This particular edition of the SEC East, though, is not exactly normal. If Erik Ainge had another year (surely they would have redshirted the kid in 2005 if they had seen what was coming), UT would probably be considered a legitimate aspirant to the all-consuming Florida/Georgia debate. With Jonathan Crompton under center and Florida, Georgia and Auburn in the first three conference games -- to say nothing of the opening trip to UCLA and Alabama and South Carolina by the start of November -- the Vols are everywhere an afterthought, universally consigned to the usual New Year’s date in the Outback or Bowl Formerly Known as the Citrus with a minimum of three losses. Not that there’s anything wrong with that, but the conventional wisdom reigns here. As many potential contenders as there are in the SEC, even if Tennessee manages to upset UF or UGA early, the odds of surviving to even an at-large BCS bid are too long.
18. Virginia Tech
Here is a beneficiary of the format: I’m definitely down on the Hokies in general, and in a power poll, they probably wouldn’t rank in the top 25 at all. The quarterback is either a decidedly average, within-the-offense manager prone to making his own fans wail or a very young, probably one-dimensional sophomore; the running backs left spring either booted from the team or injured; the receivers are brand spanking new, and the only potentially viable option will miss the season; and any deference to the attrition-racked defense is out of respect for coordinator Bud Foster’s track record and its association with the dominant class of veterans that just graduated en masse. If the offensive line didn’t return almost intact, there’d be no hope of coherence on offense.
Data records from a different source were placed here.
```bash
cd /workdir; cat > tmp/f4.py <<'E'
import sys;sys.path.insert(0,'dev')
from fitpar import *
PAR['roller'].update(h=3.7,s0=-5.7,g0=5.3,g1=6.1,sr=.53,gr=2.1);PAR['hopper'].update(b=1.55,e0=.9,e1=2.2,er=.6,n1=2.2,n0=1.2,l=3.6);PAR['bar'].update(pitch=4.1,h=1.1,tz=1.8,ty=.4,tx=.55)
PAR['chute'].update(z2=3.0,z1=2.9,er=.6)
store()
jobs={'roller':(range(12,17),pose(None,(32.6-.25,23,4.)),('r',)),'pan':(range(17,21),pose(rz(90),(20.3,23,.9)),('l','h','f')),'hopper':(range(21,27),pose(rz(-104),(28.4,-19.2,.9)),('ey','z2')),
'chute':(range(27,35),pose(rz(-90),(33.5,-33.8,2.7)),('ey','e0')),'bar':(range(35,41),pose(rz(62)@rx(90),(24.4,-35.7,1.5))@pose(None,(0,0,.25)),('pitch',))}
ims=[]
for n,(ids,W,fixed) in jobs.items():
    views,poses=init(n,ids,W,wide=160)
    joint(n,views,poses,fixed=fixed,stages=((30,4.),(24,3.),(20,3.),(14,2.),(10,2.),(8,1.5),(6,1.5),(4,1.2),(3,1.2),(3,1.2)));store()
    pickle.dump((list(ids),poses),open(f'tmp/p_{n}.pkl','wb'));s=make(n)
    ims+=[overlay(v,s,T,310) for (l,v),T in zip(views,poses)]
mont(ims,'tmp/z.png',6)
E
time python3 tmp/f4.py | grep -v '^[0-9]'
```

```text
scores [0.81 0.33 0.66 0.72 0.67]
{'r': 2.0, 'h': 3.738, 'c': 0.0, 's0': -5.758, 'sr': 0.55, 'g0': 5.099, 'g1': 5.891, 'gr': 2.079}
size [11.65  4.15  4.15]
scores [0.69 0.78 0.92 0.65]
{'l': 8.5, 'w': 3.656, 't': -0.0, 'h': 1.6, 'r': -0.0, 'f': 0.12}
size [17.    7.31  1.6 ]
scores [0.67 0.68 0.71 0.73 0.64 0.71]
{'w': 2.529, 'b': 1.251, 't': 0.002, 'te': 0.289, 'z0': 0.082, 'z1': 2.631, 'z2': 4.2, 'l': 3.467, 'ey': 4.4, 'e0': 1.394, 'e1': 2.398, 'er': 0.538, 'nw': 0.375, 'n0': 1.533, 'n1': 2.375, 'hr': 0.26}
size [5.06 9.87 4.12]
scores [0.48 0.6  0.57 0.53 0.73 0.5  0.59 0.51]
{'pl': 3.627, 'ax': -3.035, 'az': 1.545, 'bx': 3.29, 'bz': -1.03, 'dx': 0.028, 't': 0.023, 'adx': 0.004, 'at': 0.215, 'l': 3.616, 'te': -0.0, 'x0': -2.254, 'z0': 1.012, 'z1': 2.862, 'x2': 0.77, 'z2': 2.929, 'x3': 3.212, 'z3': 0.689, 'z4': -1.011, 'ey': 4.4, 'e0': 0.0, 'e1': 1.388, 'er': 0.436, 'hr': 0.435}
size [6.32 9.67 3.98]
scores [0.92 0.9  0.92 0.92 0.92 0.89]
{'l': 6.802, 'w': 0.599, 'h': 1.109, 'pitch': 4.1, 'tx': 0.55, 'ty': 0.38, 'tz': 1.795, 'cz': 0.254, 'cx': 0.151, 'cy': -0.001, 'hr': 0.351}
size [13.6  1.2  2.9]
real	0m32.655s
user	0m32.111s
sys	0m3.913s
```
But Tech has won at least eight games every year for the last decade, and at least tean games all four years since joining the ACC. With the schedule, it’s hard to see short of an unprecedented collapse how it can possibly fall short of nine or ten wins again. Tech has survived for years without much explosiveness on offense, and most of the new starters on defense played a lot last year; the last three Hokie Ds have been so outrageously good, statistically, that the new edition can suffer some significant regression and still qualify as "good." Mainly, though, the unanimous opinion -- shared here -- is that whatever the Hokies lose, there’s still no other outfit in the ACC worth taking a flier on. Most teams in this conference -- all but Clemson, in fact, which Tech doesn’t play in the regular season -- still seem to be counting on winning games by dragging proceedings into the mud and grinding scoring to a halt, and none of them yet have matched Beamer Ball for that.

Johnson: Forgotten man, but not for long.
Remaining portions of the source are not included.